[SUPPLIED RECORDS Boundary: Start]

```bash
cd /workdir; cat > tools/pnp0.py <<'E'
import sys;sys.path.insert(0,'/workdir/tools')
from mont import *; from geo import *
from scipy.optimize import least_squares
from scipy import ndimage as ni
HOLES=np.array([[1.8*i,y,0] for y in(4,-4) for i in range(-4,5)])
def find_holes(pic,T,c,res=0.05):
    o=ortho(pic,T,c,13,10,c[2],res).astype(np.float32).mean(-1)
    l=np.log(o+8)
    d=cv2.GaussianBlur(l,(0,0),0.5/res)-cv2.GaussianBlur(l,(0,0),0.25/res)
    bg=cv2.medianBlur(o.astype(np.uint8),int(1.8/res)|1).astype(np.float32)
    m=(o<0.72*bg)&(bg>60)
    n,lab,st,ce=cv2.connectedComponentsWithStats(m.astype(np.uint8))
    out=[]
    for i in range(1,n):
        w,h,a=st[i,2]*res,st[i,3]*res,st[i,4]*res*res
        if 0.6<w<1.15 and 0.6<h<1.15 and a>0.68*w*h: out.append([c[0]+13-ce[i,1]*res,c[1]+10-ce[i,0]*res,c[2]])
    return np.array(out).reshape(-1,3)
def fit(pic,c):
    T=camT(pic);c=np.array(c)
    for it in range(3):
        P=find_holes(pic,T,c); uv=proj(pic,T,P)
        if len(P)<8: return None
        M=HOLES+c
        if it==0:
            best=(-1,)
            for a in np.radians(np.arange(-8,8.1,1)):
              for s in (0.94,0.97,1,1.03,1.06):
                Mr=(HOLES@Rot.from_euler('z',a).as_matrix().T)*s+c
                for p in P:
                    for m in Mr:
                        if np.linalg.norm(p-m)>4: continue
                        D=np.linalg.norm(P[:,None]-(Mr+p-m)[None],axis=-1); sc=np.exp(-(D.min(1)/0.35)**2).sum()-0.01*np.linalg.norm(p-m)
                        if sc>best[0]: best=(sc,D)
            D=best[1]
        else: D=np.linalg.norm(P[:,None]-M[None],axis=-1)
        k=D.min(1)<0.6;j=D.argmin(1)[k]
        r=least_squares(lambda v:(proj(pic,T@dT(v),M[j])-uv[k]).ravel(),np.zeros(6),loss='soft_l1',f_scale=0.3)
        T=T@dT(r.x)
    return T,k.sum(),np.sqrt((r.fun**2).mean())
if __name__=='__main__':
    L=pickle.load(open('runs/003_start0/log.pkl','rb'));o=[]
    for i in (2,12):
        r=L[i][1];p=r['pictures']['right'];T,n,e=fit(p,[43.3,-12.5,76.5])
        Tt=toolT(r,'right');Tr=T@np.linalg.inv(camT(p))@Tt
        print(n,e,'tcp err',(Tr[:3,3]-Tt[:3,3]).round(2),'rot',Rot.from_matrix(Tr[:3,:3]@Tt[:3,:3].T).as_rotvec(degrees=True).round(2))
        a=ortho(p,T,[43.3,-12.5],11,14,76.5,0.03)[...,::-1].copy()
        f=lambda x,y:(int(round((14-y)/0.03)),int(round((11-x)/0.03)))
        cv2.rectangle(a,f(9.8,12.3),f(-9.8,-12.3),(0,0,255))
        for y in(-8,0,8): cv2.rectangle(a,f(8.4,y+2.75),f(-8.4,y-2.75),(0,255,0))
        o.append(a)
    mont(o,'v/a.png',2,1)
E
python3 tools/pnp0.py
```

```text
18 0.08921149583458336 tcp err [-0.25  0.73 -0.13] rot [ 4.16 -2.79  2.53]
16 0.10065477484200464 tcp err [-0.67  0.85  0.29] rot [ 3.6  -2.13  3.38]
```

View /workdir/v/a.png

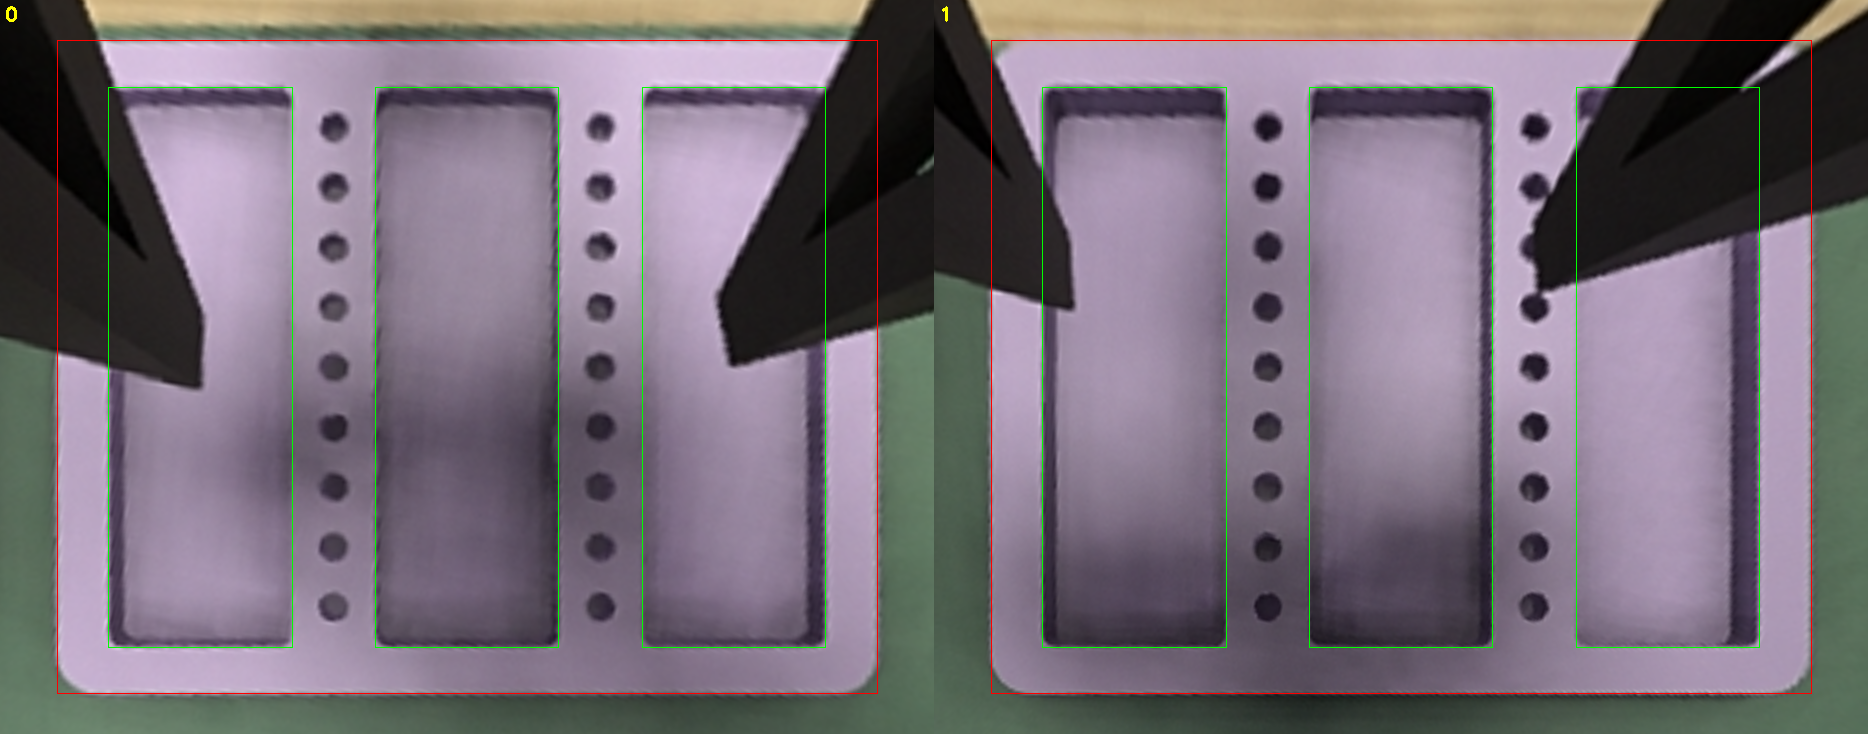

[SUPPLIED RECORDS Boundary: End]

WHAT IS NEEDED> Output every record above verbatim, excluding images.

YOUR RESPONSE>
```bash
cd /workdir; cat > tools/pnp0.py <<'E'
import sys;sys.path.insert(0,'/workdir/tools')
from mont import *; from geo import *
from scipy.optimize import least_squares
from scipy import ndimage as ni
HOLES=np.array([[1.8*i,y,0] for y in(4,-4) for i in range(-4,5)])
def find_holes(pic,T,c,res=0.05):
    o=ortho(pic,T,c,13,10,c[2],res).astype(np.float32).mean(-1)
    l=np.log(o+8)
    d=cv2.GaussianBlur(l,(0,0),0.5/res)-cv2.GaussianBlur(l,(0,0),0.25/res)
    bg=cv2.medianBlur(o.astype(np.uint8),int(1.8/res)|1).astype(np.float32)
    m=(o<0.72*bg)&(bg>60)
    n,lab,st,ce=cv2.connectedComponentsWithStats(m.astype(np.uint8))
    out=[]
    for i in range(1,n):
        w,h,a=st[i,2]*res,st[i,3]*res,st[i,4]*res*res
        if 0.6<w<1.15 and 0.6<h<1.15 and a>0.68*w*h: out.append([c[0]+13-ce[i,1]*res,c[1]+10-ce[i,0]*res,c[2]])
    return np.array(out).reshape(-1,3)
def fit(pic,c):
    T=camT(pic);c=np.array(c)
    for it in range(3):
        P=find_holes(pic,T,c); uv=proj(pic,T,P)
        if len(P)<8: return None
        M=HOLES+c
        if it==0:
            best=(-1,)
            for a in np.radians(np.arange(-8,8.1,1)):
              for s in (0.94,0.97,1,1.03,1.06):
                Mr=(HOLES@Rot.from_euler('z',a).as_matrix().T)*s+c
                for p in P:
                    for m in Mr:
                        if np.linalg.norm(p-m)>4: continue
                        D=np.linalg.norm(P[:,None]-(Mr+p-m)[None],axis=-1); sc=np.exp(-(D.min(1)/0.35)**2).sum()-0.01*np.linalg.norm(p-m)
                        if sc>best[0]: best=(sc,D)
            D=best[1]
        else: D=np.linalg.norm(P[:,None]-M[None],axis=-1)
        k=D.min(1)<0.6;j=D.argmin(1)[k]
        r=least_squares(lambda v:(proj(pic,T@dT(v),M[j])-uv[k]).ravel(),np.zeros(6),loss='soft_l1',f_scale=0.3)
        T=T@dT(r.x)
    return T,k.sum(),np.sqrt((r.fun**2).mean())
if __name__=='__main__':
    L=pickle.load(open('runs/003_start0/log.pkl','rb'));o=[]
    for i in (2,12):
        r=L[i][1];p=r['pictures']['right'];T,n,e=fit(p,[43.3,-12.5,76.5])
        Tt=toolT(r,'right');Tr=T@np.linalg.inv(camT(p))@Tt
        print(n,e,'tcp err',(Tr[:3,3]-Tt[:3,3]).round(2),'rot',Rot.from_matrix(Tr[:3,:3]@Tt[:3,:3].T).as_rotvec(degrees=True).round(2))
        a=ortho(p,T,[43.3,-12.5],11,14,76.5,0.03)[...,::-1].copy()
        f=lambda x,y:(int(round((14-y)/0.03)),int(round((11-x)/0.03)))
        cv2.rectangle(a,f(9.8,12.3),f(-9.8,-12.3),(0,0,255))
        for y in(-8,0,8): cv2.rectangle(a,f(8.4,y+2.75),f(-8.4,y-2.75),(0,255,0))
        o.append(a)
    mont(o,'v/a.png',2,1)
E
python3 tools/pnp0.py
```

```text
18 0.08921149583458336 tcp err [-0.25  0.73 -0.13] rot [ 4.16 -2.79  2.53]
16 0.10065477484200464 tcp err [-0.67  0.85  0.29] rot [ 3.6  -2.13  3.38]
```

View /workdir/v/a.png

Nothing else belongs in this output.